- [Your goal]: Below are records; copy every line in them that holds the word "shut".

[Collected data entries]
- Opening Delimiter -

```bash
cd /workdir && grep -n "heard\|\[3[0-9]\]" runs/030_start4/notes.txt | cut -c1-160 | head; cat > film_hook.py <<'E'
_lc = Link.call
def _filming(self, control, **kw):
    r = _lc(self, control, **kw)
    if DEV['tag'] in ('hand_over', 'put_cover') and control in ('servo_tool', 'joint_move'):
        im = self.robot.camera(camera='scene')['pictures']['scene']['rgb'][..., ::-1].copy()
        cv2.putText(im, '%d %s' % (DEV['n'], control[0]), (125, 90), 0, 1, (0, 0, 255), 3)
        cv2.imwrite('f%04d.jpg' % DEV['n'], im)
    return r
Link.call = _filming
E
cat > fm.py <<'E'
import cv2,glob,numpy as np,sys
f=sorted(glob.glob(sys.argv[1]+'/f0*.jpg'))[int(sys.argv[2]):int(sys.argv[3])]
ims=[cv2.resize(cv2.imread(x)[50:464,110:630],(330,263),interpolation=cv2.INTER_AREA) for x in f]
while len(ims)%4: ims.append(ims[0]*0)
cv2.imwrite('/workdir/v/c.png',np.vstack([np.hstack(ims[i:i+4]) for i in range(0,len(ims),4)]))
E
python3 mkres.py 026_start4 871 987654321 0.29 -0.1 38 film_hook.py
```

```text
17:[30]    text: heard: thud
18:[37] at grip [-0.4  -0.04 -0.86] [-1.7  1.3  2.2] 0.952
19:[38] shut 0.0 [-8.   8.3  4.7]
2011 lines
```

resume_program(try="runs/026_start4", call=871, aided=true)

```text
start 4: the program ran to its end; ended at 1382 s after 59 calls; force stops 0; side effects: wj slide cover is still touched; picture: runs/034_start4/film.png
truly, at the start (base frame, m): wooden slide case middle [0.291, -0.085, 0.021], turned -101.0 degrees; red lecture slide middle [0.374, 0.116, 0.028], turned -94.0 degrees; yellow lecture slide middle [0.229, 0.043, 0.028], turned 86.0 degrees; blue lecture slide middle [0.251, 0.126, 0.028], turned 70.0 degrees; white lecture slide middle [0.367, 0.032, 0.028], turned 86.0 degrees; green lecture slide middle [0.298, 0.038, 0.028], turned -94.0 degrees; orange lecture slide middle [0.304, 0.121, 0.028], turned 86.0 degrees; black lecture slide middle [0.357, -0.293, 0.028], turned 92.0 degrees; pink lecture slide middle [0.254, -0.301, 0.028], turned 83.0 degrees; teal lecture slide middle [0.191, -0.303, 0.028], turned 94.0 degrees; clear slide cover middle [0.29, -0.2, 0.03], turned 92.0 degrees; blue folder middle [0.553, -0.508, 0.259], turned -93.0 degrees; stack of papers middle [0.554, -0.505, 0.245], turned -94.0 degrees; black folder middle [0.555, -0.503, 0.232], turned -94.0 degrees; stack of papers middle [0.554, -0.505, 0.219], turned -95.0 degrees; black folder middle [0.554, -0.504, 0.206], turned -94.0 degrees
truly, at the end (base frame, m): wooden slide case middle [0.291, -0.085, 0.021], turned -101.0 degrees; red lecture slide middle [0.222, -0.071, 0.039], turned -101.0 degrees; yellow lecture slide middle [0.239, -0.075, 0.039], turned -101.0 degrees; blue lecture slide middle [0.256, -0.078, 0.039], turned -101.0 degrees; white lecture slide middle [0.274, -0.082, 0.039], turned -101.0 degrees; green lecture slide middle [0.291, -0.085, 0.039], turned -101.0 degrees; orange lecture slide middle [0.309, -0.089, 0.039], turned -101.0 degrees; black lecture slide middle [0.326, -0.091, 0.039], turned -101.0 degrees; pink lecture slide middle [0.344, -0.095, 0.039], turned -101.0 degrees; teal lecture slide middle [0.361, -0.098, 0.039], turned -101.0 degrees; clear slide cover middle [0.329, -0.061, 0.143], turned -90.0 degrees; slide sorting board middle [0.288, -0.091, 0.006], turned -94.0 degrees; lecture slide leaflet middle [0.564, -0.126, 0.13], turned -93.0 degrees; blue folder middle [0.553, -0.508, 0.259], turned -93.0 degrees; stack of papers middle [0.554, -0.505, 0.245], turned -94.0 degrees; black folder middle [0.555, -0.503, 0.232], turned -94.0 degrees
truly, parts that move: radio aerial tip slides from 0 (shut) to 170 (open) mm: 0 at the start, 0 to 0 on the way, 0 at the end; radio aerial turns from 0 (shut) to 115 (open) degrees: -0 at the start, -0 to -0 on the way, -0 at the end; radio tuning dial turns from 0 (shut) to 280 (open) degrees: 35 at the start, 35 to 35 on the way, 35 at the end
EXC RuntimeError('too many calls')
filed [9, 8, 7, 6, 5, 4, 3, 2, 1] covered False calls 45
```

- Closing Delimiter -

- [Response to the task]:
19:[38] shut 0.0 [-8.   8.3  4.7]
truly, parts that move: radio aerial tip slides from 0 (shut) to 170 (open) mm: 0 at the start, 0 to 0 on the way, 0 at the end; radio aerial turns from 0 (shut) to 115 (open) degrees: -0 at the start, -0 to -0 on the way, -0 at the end; radio tuning dial turns from 0 (shut) to 280 (open) degrees: 35 at the start, 35 to 35 on the way, 35 at the end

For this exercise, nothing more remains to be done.